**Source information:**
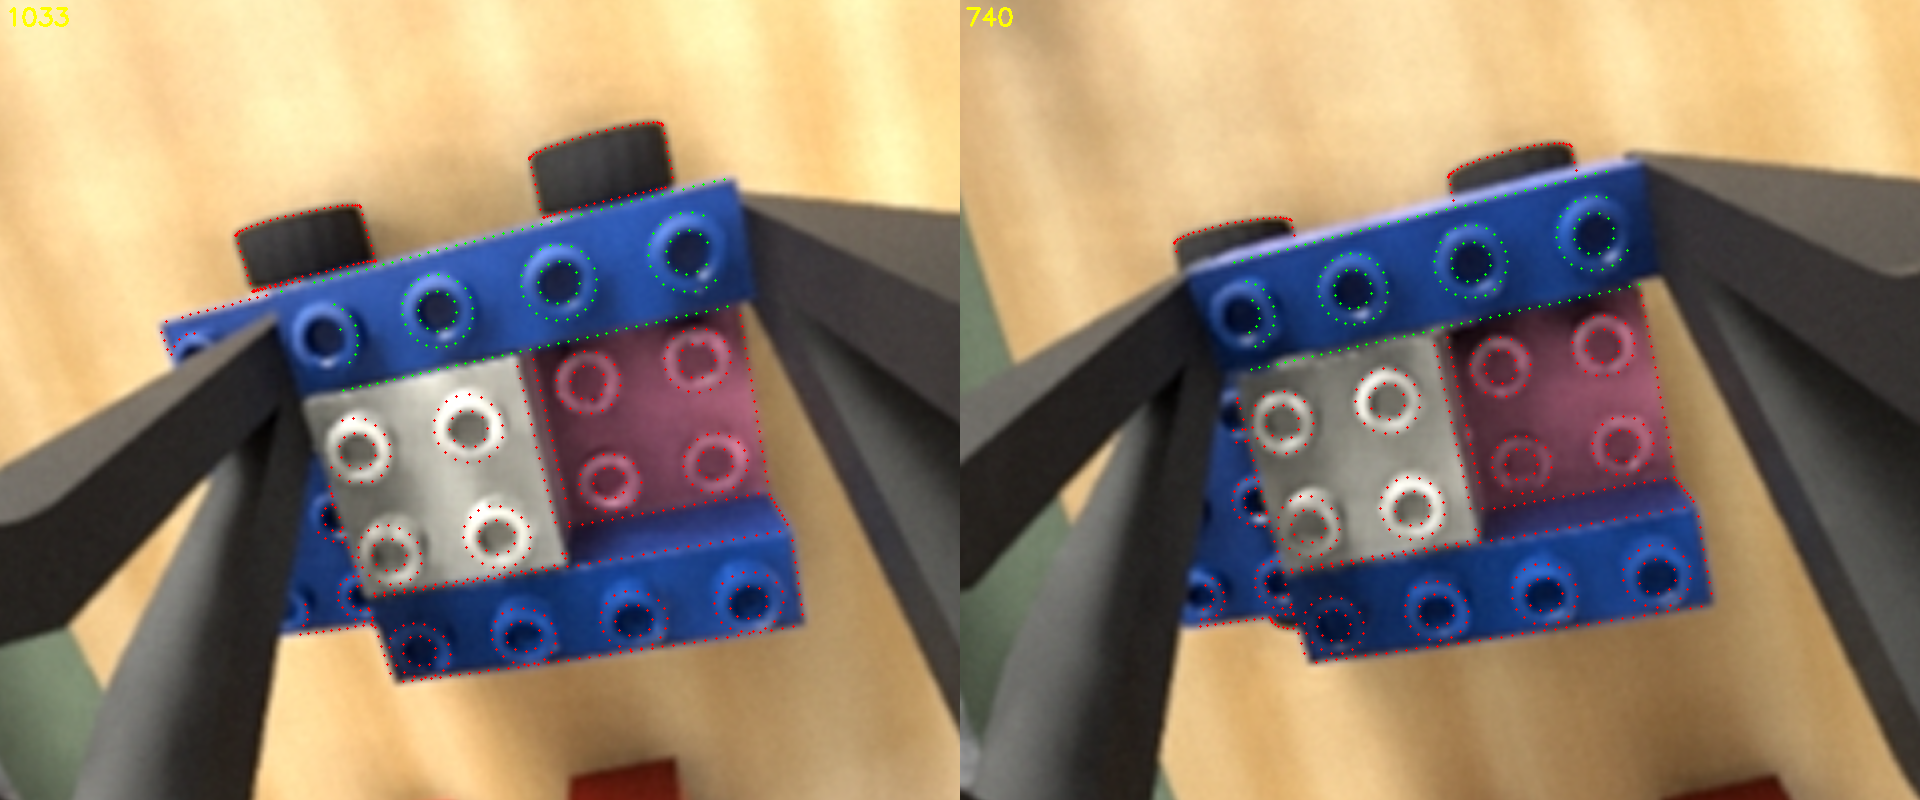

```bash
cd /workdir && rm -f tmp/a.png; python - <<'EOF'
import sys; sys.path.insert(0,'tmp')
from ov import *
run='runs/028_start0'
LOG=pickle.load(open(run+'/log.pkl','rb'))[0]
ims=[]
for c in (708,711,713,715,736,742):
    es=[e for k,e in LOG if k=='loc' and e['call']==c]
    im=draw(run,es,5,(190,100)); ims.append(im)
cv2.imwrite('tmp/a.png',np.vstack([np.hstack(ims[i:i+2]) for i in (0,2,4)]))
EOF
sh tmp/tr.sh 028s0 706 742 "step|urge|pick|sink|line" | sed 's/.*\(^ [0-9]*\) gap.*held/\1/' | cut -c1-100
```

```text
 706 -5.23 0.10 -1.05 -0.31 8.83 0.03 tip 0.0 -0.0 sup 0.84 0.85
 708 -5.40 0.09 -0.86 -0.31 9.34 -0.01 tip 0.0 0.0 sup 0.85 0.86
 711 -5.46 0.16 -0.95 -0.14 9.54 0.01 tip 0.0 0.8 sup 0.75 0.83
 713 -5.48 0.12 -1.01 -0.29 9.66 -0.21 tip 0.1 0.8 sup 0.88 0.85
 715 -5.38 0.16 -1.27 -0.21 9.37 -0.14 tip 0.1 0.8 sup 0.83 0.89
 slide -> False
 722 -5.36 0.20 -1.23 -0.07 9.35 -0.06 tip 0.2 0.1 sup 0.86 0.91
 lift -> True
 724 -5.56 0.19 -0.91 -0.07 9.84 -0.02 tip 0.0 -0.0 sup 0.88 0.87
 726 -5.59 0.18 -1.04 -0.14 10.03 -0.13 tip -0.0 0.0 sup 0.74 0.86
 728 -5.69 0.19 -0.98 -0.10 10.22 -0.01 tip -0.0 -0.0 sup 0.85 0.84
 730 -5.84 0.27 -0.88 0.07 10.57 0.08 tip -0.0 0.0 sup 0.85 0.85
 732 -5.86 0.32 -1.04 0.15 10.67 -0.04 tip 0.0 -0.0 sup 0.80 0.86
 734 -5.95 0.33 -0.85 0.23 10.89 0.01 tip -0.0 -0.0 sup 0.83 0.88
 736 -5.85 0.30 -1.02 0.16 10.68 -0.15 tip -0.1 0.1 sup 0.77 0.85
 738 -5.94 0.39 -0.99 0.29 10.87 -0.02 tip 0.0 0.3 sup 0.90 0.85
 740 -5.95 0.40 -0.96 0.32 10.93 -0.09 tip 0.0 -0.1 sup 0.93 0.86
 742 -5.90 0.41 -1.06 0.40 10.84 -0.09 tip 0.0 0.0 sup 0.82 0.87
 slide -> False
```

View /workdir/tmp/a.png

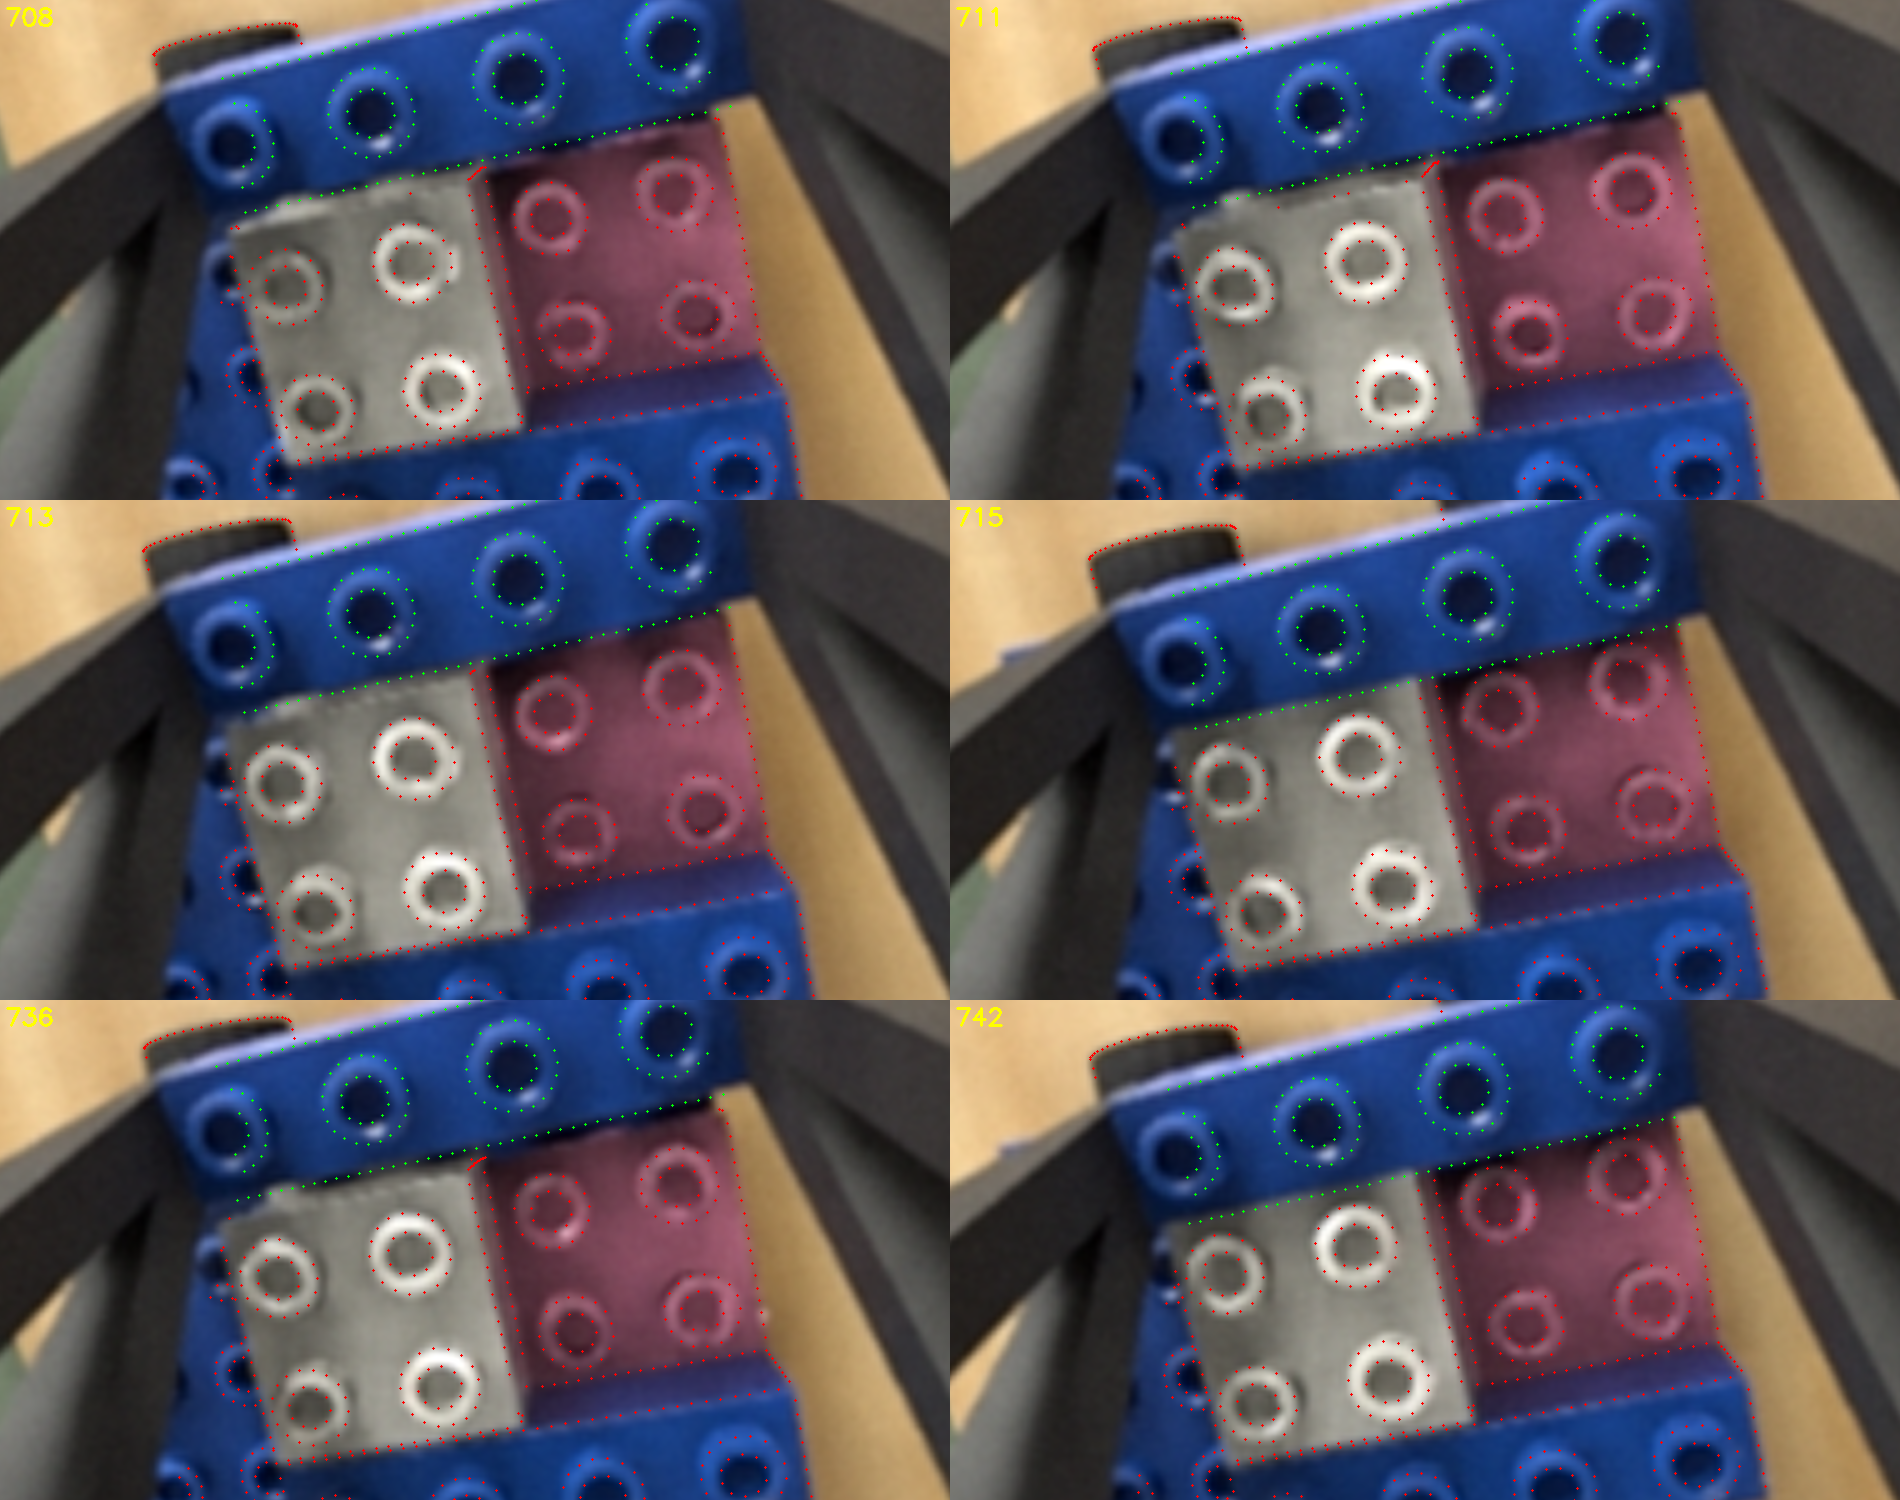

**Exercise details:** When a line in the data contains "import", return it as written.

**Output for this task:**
import sys; sys.path.insert(0,'tmp')
from ov import *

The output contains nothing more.